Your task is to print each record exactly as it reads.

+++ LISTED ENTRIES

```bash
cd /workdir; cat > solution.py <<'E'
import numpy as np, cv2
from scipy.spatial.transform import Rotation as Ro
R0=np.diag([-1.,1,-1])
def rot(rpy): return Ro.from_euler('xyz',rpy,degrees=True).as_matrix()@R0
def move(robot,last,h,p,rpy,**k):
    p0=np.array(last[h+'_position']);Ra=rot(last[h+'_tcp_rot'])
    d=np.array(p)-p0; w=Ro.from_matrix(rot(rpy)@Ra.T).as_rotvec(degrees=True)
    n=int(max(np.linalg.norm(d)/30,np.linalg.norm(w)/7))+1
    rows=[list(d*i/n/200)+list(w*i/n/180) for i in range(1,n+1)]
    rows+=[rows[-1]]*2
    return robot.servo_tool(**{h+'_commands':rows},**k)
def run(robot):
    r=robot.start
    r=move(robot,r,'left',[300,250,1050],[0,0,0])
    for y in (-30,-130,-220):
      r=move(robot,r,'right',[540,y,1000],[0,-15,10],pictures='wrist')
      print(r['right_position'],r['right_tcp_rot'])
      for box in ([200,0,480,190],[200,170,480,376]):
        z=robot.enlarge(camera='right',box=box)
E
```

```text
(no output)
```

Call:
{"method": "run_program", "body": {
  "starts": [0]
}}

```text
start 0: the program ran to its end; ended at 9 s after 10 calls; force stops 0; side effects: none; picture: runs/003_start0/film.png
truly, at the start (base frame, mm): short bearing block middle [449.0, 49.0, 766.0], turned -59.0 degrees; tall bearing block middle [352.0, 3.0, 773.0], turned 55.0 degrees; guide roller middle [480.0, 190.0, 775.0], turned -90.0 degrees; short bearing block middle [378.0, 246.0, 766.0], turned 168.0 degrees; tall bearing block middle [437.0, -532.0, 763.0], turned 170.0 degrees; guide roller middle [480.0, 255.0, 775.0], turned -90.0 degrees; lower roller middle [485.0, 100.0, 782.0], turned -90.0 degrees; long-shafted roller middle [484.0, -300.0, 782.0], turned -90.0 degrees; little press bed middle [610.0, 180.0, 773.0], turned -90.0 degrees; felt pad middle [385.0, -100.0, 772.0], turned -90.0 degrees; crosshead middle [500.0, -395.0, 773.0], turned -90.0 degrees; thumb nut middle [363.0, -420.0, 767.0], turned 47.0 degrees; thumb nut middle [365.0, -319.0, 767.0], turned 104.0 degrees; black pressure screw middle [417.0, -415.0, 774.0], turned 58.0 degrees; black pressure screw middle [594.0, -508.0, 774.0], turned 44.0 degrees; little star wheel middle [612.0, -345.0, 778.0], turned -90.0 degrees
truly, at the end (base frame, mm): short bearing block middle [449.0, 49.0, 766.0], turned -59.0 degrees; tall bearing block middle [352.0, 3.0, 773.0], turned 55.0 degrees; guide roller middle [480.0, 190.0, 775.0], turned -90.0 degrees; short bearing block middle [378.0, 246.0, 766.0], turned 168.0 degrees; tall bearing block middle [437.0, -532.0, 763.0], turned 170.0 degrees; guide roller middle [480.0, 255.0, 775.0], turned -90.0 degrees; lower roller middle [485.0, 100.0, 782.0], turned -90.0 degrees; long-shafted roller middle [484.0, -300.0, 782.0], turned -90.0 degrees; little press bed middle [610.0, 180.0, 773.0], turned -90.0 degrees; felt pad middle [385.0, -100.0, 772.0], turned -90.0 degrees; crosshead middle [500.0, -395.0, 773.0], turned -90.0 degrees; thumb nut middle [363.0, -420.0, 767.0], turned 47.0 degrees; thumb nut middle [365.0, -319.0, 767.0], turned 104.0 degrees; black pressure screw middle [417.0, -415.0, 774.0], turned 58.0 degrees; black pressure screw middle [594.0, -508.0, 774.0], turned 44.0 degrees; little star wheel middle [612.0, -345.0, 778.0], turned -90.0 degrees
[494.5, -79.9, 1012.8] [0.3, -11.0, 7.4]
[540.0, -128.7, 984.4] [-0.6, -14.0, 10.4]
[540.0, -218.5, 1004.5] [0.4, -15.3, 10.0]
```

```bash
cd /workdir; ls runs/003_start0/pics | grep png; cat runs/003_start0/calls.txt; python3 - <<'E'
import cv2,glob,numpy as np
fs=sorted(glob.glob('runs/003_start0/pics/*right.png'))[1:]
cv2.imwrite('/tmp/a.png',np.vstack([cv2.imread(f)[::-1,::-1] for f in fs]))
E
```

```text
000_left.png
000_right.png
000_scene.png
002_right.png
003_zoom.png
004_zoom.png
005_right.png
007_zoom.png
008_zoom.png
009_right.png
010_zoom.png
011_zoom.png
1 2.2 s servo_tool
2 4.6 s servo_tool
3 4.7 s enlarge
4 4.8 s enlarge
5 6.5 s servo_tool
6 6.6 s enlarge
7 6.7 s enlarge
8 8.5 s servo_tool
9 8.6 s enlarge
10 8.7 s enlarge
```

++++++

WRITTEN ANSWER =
```bash
cd /workdir; cat > solution.py <<'E'
import numpy as np, cv2
from scipy.spatial.transform import Rotation as Ro
R0=np.diag([-1.,1,-1])
def rot(rpy): return Ro.from_euler('xyz',rpy,degrees=True).as_matrix()@R0
def move(robot,last,h,p,rpy,**k):
    p0=np.array(last[h+'_position']);Ra=rot(last[h+'_tcp_rot'])
    d=np.array(p)-p0; w=Ro.from_matrix(rot(rpy)@Ra.T).as_rotvec(degrees=True)
    n=int(max(np.linalg.norm(d)/30,np.linalg.norm(w)/7))+1
    rows=[list(d*i/n/200)+list(w*i/n/180) for i in range(1,n+1)]
    rows+=[rows[-1]]*2
    return robot.servo_tool(**{h+'_commands':rows},**k)
def run(robot):
    r=robot.start
    r=move(robot,r,'left',[300,250,1050],[0,0,0])
    for y in (-30,-130,-220):
      r=move(robot,r,'right',[540,y,1000],[0,-15,10],pictures='wrist')
      print(r['right_position'],r['right_tcp_rot'])
      for box in ([200,0,480,190],[200,170,480,376]):
        z=robot.enlarge(camera='right',box=box)
E
```

```text
(no output)
```

Call:
{"method": "run_program", "body": {
  "starts": [0]
}}

```text
start 0: the program ran to its end; ended at 9 s after 10 calls; force stops 0; side effects: none; picture: runs/003_start0/film.png
truly, at the start (base frame, mm): short bearing block middle [449.0, 49.0, 766.0], turned -59.0 degrees; tall bearing block middle [352.0, 3.0, 773.0], turned 55.0 degrees; guide roller middle [480.0, 190.0, 775.0], turned -90.0 degrees; short bearing block middle [378.0, 246.0, 766.0], turned 168.0 degrees; tall bearing block middle [437.0, -532.0, 763.0], turned 170.0 degrees; guide roller middle [480.0, 255.0, 775.0], turned -90.0 degrees; lower roller middle [485.0, 100.0, 782.0], turned -90.0 degrees; long-shafted roller middle [484.0, -300.0, 782.0], turned -90.0 degrees; little press bed middle [610.0, 180.0, 773.0], turned -90.0 degrees; felt pad middle [385.0, -100.0, 772.0], turned -90.0 degrees; crosshead middle [500.0, -395.0, 773.0], turned -90.0 degrees; thumb nut middle [363.0, -420.0, 767.0], turned 47.0 degrees; thumb nut middle [365.0, -319.0, 767.0], turned 104.0 degrees; black pressure screw middle [417.0, -415.0, 774.0], turned 58.0 degrees; black pressure screw middle [594.0, -508.0, 774.0], turned 44.0 degrees; little star wheel middle [612.0, -345.0, 778.0], turned -90.0 degrees
truly, at the end (base frame, mm): short bearing block middle [449.0, 49.0, 766.0], turned -59.0 degrees; tall bearing block middle [352.0, 3.0, 773.0], turned 55.0 degrees; guide roller middle [480.0, 190.0, 775.0], turned -90.0 degrees; short bearing block middle [378.0, 246.0, 766.0], turned 168.0 degrees; tall bearing block middle [437.0, -532.0, 763.0], turned 170.0 degrees; guide roller middle [480.0, 255.0, 775.0], turned -90.0 degrees; lower roller middle [485.0, 100.0, 782.0], turned -90.0 degrees; long-shafted roller middle [484.0, -300.0, 782.0], turned -90.0 degrees; little press bed middle [610.0, 180.0, 773.0], turned -90.0 degrees; felt pad middle [385.0, -100.0, 772.0], turned -90.0 degrees; crosshead middle [500.0, -395.0, 773.0], turned -90.0 degrees; thumb nut middle [363.0, -420.0, 767.0], turned 47.0 degrees; thumb nut middle [365.0, -319.0, 767.0], turned 104.0 degrees; black pressure screw middle [417.0, -415.0, 774.0], turned 58.0 degrees; black pressure screw middle [594.0, -508.0, 774.0], turned 44.0 degrees; little star wheel middle [612.0, -345.0, 778.0], turned -90.0 degrees
[494.5, -79.9, 1012.8] [0.3, -11.0, 7.4]
[540.0, -128.7, 984.4] [-0.6, -14.0, 10.4]
[540.0, -218.5, 1004.5] [0.4, -15.3, 10.0]
```

```bash
cd /workdir; ls runs/003_start0/pics | grep png; cat runs/003_start0/calls.txt; python3 - <<'E'
import cv2,glob,numpy as np
fs=sorted(glob.glob('runs/003_start0/pics/*right.png'))[1:]
cv2.imwrite('/tmp/a.png',np.vstack([cv2.imread(f)[::-1,::-1] for f in fs]))
E
```

```text
000_left.png
000_right.png
000_scene.png
002_right.png
003_zoom.png
004_zoom.png
005_right.png
007_zoom.png
008_zoom.png
009_right.png
010_zoom.png
011_zoom.png
1 2.2 s servo_tool
2 4.6 s servo_tool
3 4.7 s enlarge
4 4.8 s enlarge
5 6.5 s servo_tool
6 6.6 s enlarge
7 6.7 s enlarge
8 8.5 s servo_tool
9 8.6 s enlarge
10 8.7 s enlarge
```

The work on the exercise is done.